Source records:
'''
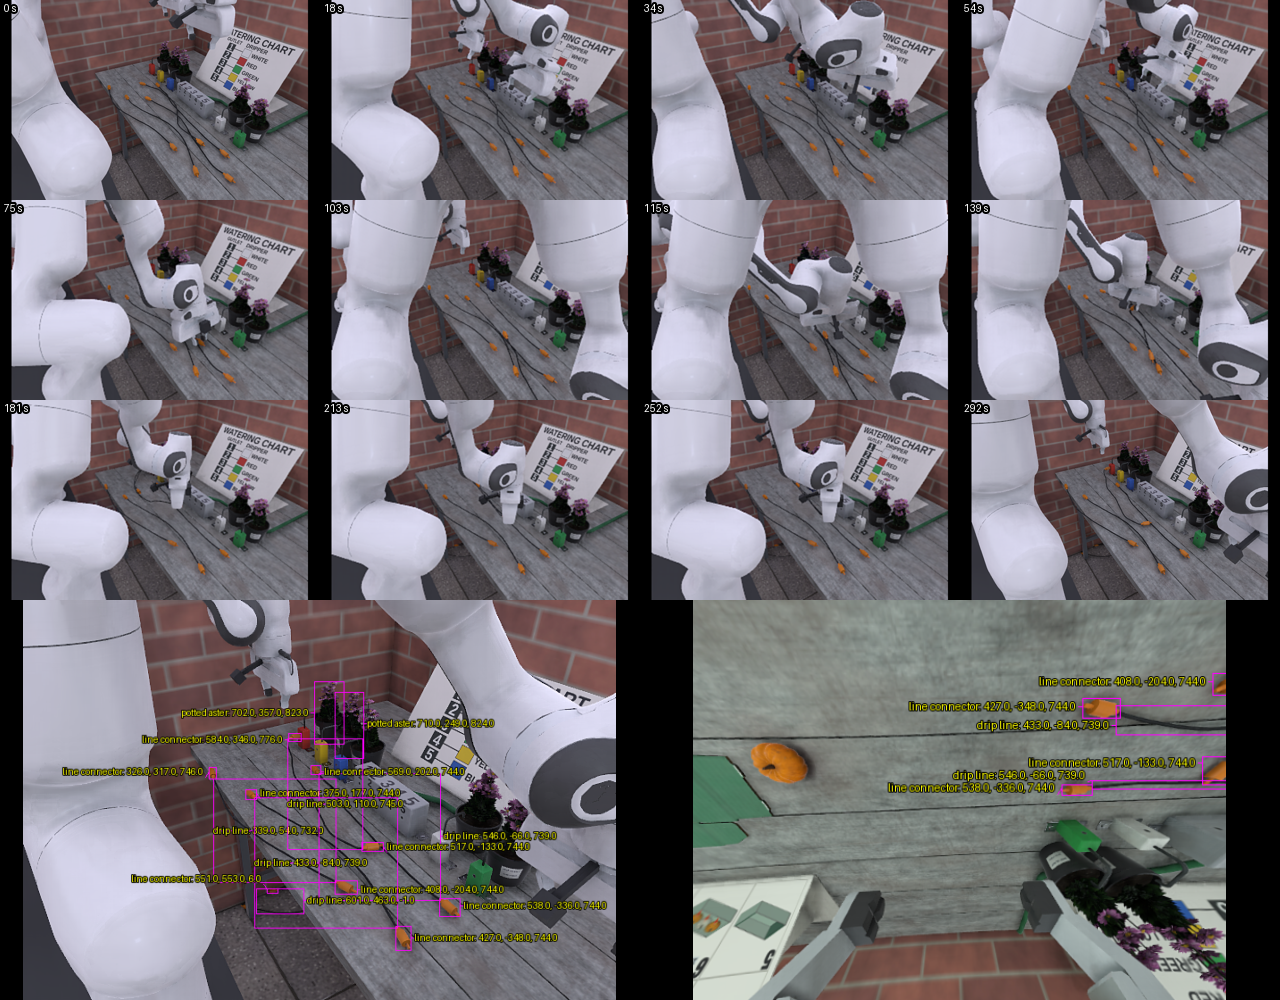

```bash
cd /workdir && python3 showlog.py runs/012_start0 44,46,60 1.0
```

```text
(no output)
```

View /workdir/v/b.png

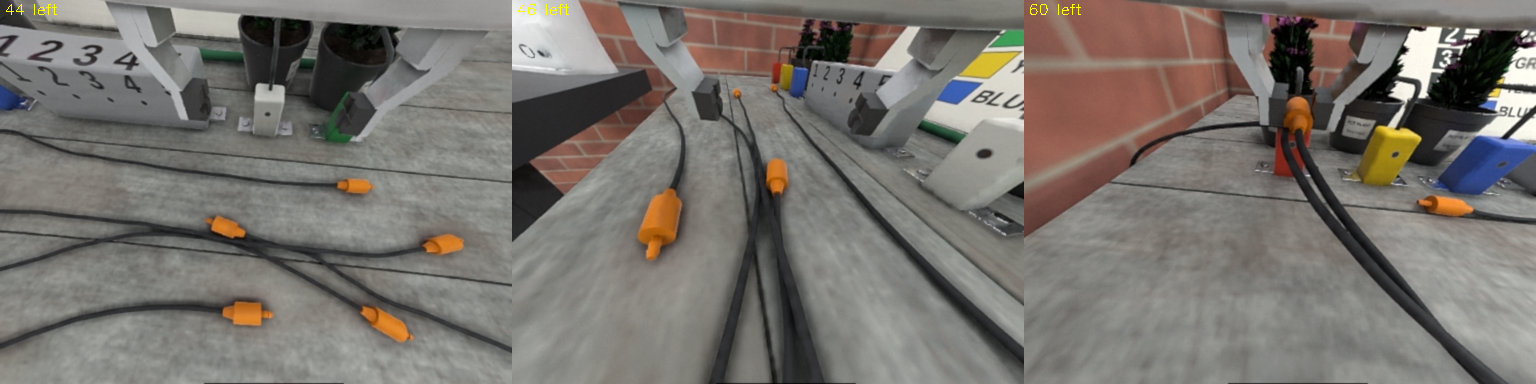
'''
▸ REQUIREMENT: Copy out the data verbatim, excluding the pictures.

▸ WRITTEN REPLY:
```bash
cd /workdir && python3 showlog.py runs/012_start0 44,46,60 1.0
```

```text
(no output)
```

View /workdir/v/b.png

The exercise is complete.